RNA design rules from a massive open laboratory

Abstract

Self-assembling RNA molecules present compelling substrates for the rational interrogation and control of living systems. However, imperfect in silico models--even at the secondary structure level--hinder the design of new RNAs that function properly when synthesized. Here, we present a unique and potentially general approach to such empirical problems: the Massive Open Laboratory. The EteRNA project connects 37,000 enthusiasts to RNA design puzzles through an online interface.

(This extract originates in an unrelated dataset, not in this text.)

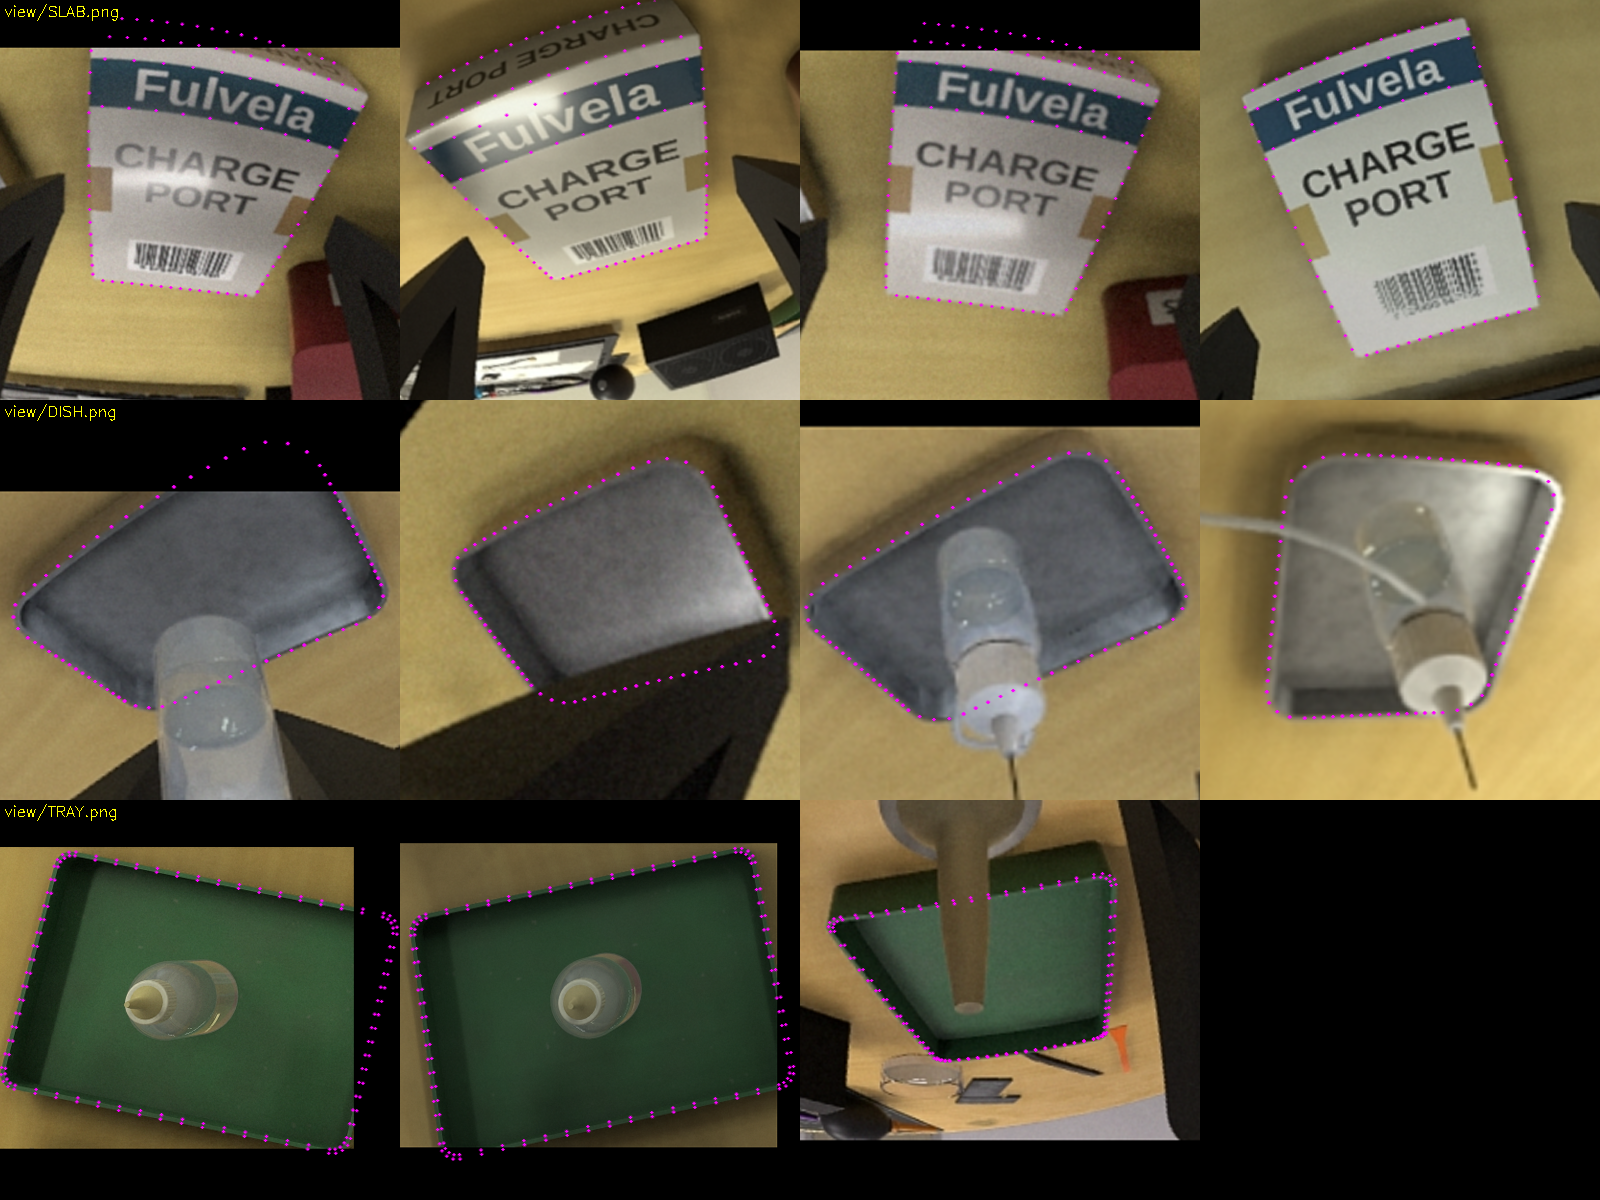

Uniquely, EteRNA participants not only manipulate simulated molecules but also control a remote experimental pipeline for high-throughput RNA synthesis and structure mapping. We show herein that the EteRNA community leveraged dozens of cycles of continuous wet laboratory feedback to learn strategies for solving in vitro RNA design problems on which automated methods fail. The top strategies--including several previously unrecognized negative design rules--were distilled by machine learning into an algorithm, EteRNABot. Over a rigorous 1-y testing phase, both the EteRNA community and EteRNABot significantly outperformed prior algorithms in a dozen RNA secondary structure design tests, including the creation of dendrimer-like structures and scaffolds for small molecule sensors. These results show that an online community can carry out large-scale experiments, hypothesis generation, and algorithm design to create practical advances in empirical science.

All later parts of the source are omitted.